One example for an approach with direct regression to treat an anxiety disorder is the work with a patient who was often left alone as a small child by his parents, both physically and emotionally. In this first step it is irrelevant, whether the parents practiced that as educational measure (“inurement in order to be strong for the struggle of life”), or whether this was meant as patronising treatment (transfering their own low self-esteem to the child through aggressive actions, physically and/or verbally, and also by means of overly perfectionist expectations set on their child), or because these parents were simply not able to accept their own children emotionally because of their own traumatic experiences.
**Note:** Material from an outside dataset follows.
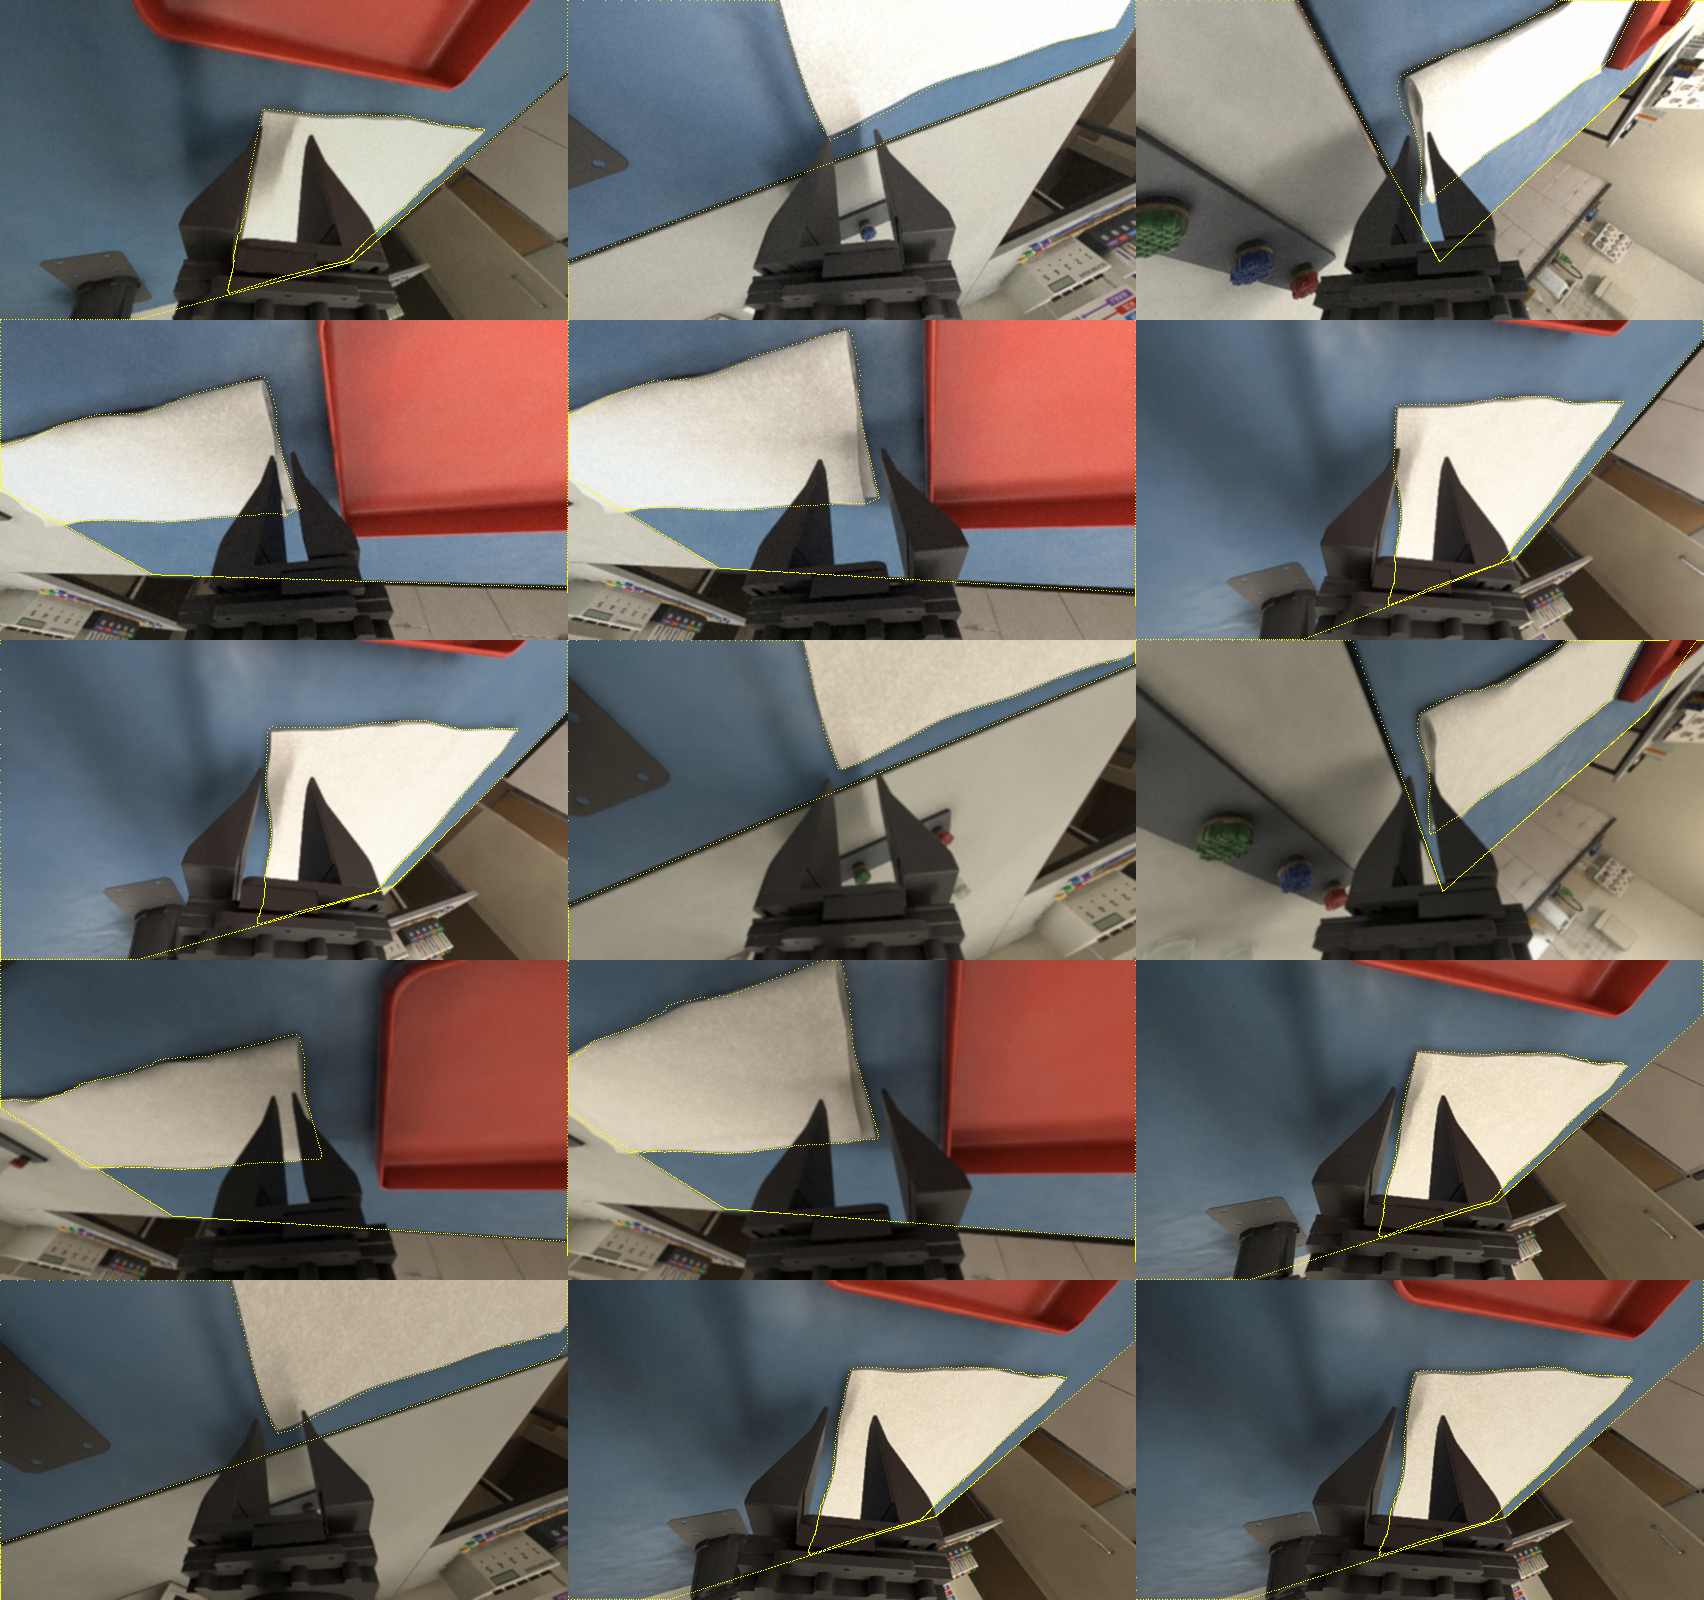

In the hypnosis sessions the therapist enters into the respective situations together with the pateient and may, for instance, use the method of the informed child in order to heal the fear and the unprocessed event as well as the feeling of lonesomeness. In the figure-therapeutic method of the informed child, the patient goes in the regression and gets into contact with the memories from the time in which the emotional injuries occurred. As soon as the patient and the therapist reached the first situation triggering the feeling, it is explained to the inner child that from now on the adult person is responsible for the welbeing and the protection of the “small child” (“small child” stands for the feeling sensed by the adult). In many cases this works very well, so that anxiety can be healed in only very few sessions.
The revaluation of the unprocessed situation is in the foreground for the hypnotherapeutic approach, whereby the severe and complex traumatisms (e.g. in case of attacks by still living reference persons) other and “smoother” hypnosis strategies (e.g. hypnosystemic or resource-oriented strategies) can be applied than with an event that has not yet been processed (unconsciously), but is “less severe from the standpoint of the mind”.
An example for such a traumatic event, which I am treating quite frequently with hypnotherapy in my hypnosis practice in Munich and which is “less severe fron the standpoint of the mind” is the following:
The child just fell asleep and the mother (who loves and protects the child beyond all measure, i.e. actually the “perfect” mother) wants to use the “free time” to hang out the laundry in the cellar. However, the mother splits the beans with the neighbour and the child awoke, is alone in the room and feels the evolutionarily provided mortal fear, because in the evolution the absence of the mother often meant death. In many cases this fear does unfortunately not dispel and this is why it should be treated with hypnosis as described above.